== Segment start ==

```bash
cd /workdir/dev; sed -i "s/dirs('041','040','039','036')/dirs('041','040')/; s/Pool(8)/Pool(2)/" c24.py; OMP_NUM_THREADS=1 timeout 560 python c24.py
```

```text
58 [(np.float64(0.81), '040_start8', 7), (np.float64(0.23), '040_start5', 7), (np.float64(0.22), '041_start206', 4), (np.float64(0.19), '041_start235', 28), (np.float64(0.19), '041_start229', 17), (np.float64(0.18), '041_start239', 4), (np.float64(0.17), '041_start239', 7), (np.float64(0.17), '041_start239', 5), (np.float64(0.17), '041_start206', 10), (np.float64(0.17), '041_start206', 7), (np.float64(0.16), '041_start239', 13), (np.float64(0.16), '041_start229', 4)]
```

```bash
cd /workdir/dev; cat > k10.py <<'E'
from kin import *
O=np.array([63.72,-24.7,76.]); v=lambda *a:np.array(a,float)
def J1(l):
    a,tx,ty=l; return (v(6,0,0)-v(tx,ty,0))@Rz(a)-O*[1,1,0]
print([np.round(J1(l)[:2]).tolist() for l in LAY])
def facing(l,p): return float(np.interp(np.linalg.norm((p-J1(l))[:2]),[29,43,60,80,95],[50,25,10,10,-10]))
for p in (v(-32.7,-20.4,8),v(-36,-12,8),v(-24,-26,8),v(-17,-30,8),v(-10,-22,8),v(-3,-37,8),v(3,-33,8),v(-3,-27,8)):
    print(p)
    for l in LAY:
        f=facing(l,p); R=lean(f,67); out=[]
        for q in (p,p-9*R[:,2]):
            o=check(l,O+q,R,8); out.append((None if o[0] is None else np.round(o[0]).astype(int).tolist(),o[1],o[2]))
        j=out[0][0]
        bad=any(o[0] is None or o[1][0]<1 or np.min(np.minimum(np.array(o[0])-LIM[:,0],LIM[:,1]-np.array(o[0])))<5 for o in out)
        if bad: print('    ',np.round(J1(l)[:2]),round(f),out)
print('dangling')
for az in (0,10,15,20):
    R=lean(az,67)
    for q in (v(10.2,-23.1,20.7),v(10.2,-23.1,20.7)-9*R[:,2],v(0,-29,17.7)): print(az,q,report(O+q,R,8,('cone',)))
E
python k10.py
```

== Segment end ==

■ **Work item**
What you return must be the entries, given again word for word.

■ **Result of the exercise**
```bash
cd /workdir/dev; sed -i "s/dirs('041','040','039','036')/dirs('041','040')/; s/Pool(8)/Pool(2)/" c24.py; OMP_NUM_THREADS=1 timeout 560 python c24.py
```

```text
58 [(np.float64(0.81), '040_start8', 7), (np.float64(0.23), '040_start5', 7), (np.float64(0.22), '041_start206', 4), (np.float64(0.19), '041_start235', 28), (np.float64(0.19), '041_start229', 17), (np.float64(0.18), '041_start239', 4), (np.float64(0.17), '041_start239', 7), (np.float64(0.17), '041_start239', 5), (np.float64(0.17), '041_start206', 10), (np.float64(0.17), '041_start206', 7), (np.float64(0.16), '041_start239', 13), (np.float64(0.16), '041_start229', 4)]
```

```bash
cd /workdir/dev; cat > k10.py <<'E'
from kin import *
O=np.array([63.72,-24.7,76.]); v=lambda *a:np.array(a,float)
def J1(l):
    a,tx,ty=l; return (v(6,0,0)-v(tx,ty,0))@Rz(a)-O*[1,1,0]
print([np.round(J1(l)[:2]).tolist() for l in LAY])
def facing(l,p): return float(np.interp(np.linalg.norm((p-J1(l))[:2]),[29,43,60,80,95],[50,25,10,10,-10]))
for p in (v(-32.7,-20.4,8),v(-36,-12,8),v(-24,-26,8),v(-17,-30,8),v(-10,-22,8),v(-3,-37,8),v(3,-33,8),v(-3,-27,8)):
    print(p)
    for l in LAY:
        f=facing(l,p); R=lean(f,67); out=[]
        for q in (p,p-9*R[:,2]):
            o=check(l,O+q,R,8); out.append((None if o[0] is None else np.round(o[0]).astype(int).tolist(),o[1],o[2]))
        j=out[0][0]
        bad=any(o[0] is None or o[1][0]<1 or np.min(np.minimum(np.array(o[0])-LIM[:,0],LIM[:,1]-np.array(o[0])))<5 for o in out)
        if bad: print('    ',np.round(J1(l)[:2]),round(f),out)
print('dangling')
for az in (0,10,15,20):
    R=lean(az,67)
    for q in (v(10.2,-23.1,20.7),v(10.2,-23.1,20.7)-9*R[:,2],v(0,-29,17.7)): print(az,q,report(O+q,R,8,('cone',)))
E
python k10.py
```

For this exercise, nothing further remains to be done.